Dergilerin en fazla dikkat etmesi gereken konulardan bir tanesinin de intihal olduğuna dikkat çeken Prof. Dr. Özvar, "Son zamanlarda benzerlik oranını belirleyen yazılımların kullanımı artmıştır. Benzerlik programında olumsuz bir bulgunun çıkmaması, tabii ki söz konusu eserde intihal olmadığı anlamına gelmemektedir. Söz gelimi, başka bir dilde yazılan eserin çevrilerek oluşturulmasıyla yazılmış bir makale adayının, bu tür benzerlik yazılımlarında belirlenememesi mümkün olabilmektedir. Bu tür bilimsel etiğe aykırı bir durumun, yazılım olmadan tespit edilmesi hiç de kolay olmadığı gibi bu durum ancak o konuda uzman hakemlerin makaleye atanmaları sayesinde tespit edilebilir. Dolayısıyla bilim topluluğunun bir üyesi ve meslektaş olarak her bir bilim insanı, bilimin saygınlığını muhafaza edecek bir davranış içerisinde olmalı ve iyi tanımlı süreçleri işletmelidir. Yükseköğretim Kurulu başkanı olarak üniversite dergilerinden öncelikli beklentim; akademik yayın süreçlerinde örnek davranışlar sergilemeleridir.

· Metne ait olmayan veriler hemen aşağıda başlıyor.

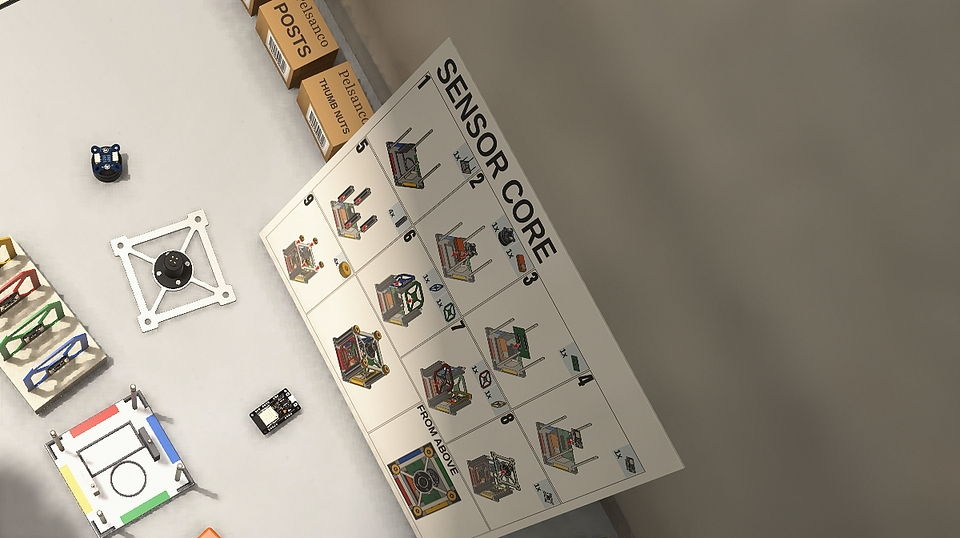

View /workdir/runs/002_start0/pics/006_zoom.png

Akademik süreçlere uygun olmayan davranışlar gösteren üniversite dergilerinin tespit edilmesi durumunda yaptırımların olacağının da bilinmesini isterim" ifadelerini kullandı.

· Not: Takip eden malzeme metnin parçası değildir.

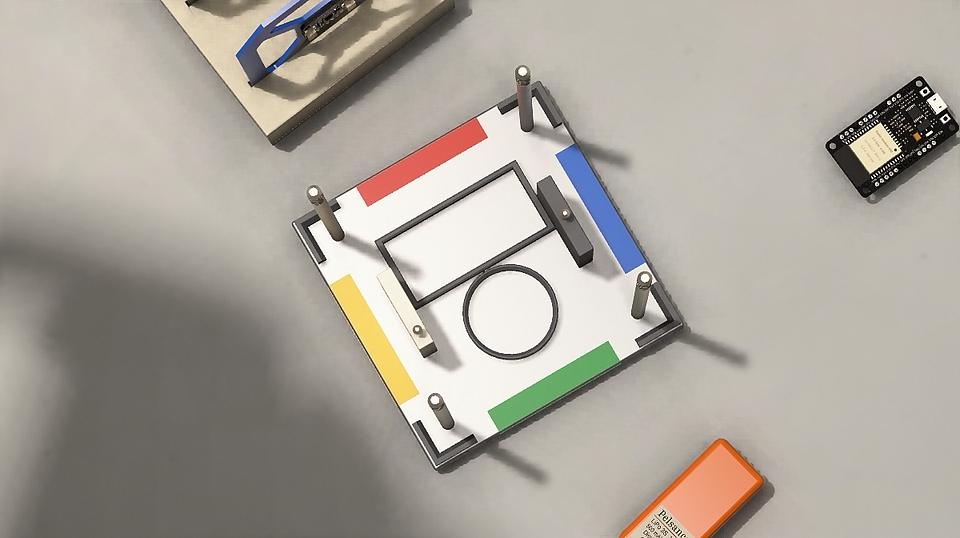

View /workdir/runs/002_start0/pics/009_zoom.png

Üniversite dergilerinden uluslararası mecralarda daha görünür olmasını beklediğini söyleyen  Prof. Dr. Özvar, "Üniversite dergilerinin bu amaçla ilk etapta hak ettiği yere ulaşmaları ve uluslararası endekslerde yer almaları oldukça mühimdir. SCI, SSCI, Scopus gibi önde gelen endekslerde yer alıp almamaları, bilimsel dergilerin niteliğinin uluslararası düzeyde önemli ölçütleri olarak görülmektedir. Şunu da söylemek gerekir ki, yayın ve atıf sayıları, yayının yer aldığı derginin tarandığı endeksler, yayının kalitesinin önünde asla tutulmamalıdır" dedi.

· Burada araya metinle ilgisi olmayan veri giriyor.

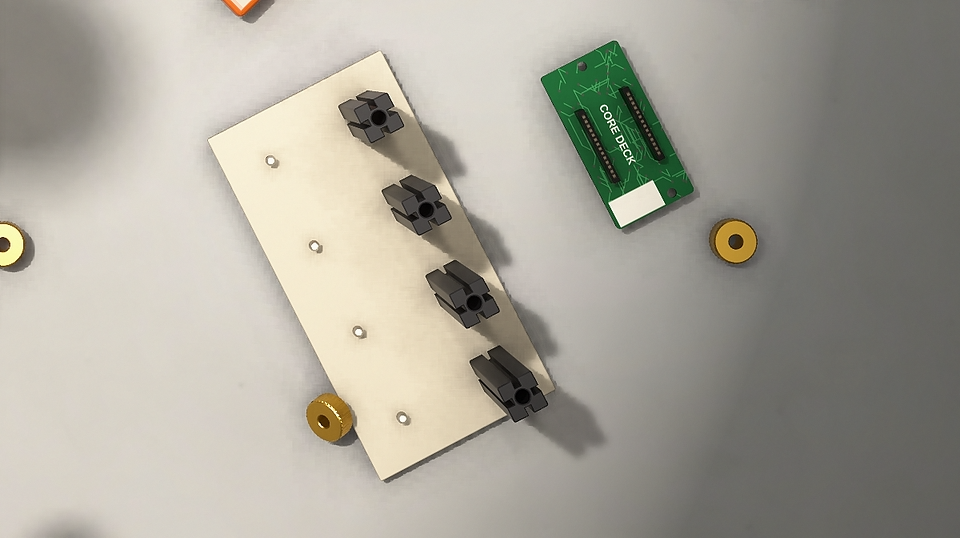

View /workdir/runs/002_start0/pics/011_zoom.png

'TÜRKİYE, DOKÜMAN SAYISINI EN FAZLA ARTIRAN ÜLKELERİN BAŞINDA'

Hakemli bilimsel dergilerde yayımlanmış çalışmaların özetlerini ve atıf sayılarını gösteren veri tabanı 'Scopus'u da bu konuda kaynak gösteren Prof. Dr. Özvar, "Scopus verilerine göre; 2021 yılında dünyadaki toplam doküman sayısı 5 milyona yaklaşmış iken, Türkiye adresli araştırmacılara ait doküman sayısı 67 bin 150'dir. Türkiye 2021 yılında bir önceki yıla göre doküman sayısını en fazla artıran ülkelerin başında gelirken dünya sıralamasını ise bir sıra artırarak 17'nci olmuştur. Öte yandan, Scopus'ta taranan Türkiye adresli 232 dergi bulunmaktadır. Dergi sayısı bakımından Türkiye, dünyada ülkeler arasında 18'inci sırada yer almaktadır. Scopus'ta taranan bu dergilerde 14 bin 433 bilimsel doküman yayımlanmıştır. Dergi sıralamalarına bakıldığında ise ilk 5 bin içinde sadece bir üniversite dergisi yer almaktadır" diye konuştu.

Prof. Dr. Özvar, üniversitelerin Türkçe yayınlar üretmesinin de en az uluslararası dillerde yayın üretmeleri kadar önemli olduğuna dikkat çekerek, "Uluslararası standartlara uygun olarak, uluslararası endekslerde taranan dergilerimizin sayısının artması, Türkiye orijinli makale sayısının gün geçtikçe artıyor olması fevkalade önemli olmakla birlikte; Türkiye'deki üniversitelerin kendi dilimizde yayın yapmaları da en az uluslararası yayın dilinde yapılan makaleler kadar önemlidir. Kendi dilini işlemeyen, zenginleştiremeyen, bilimsel bir yayın aracı olarak kullanmayan üniversitelerin uzun vadede dünyaya bir söz söyleme imkanı olmayacaktır. Bunu da hesaba katarak, bu hususta katkılarınızı bekliyorum" ifadelerini kullandı.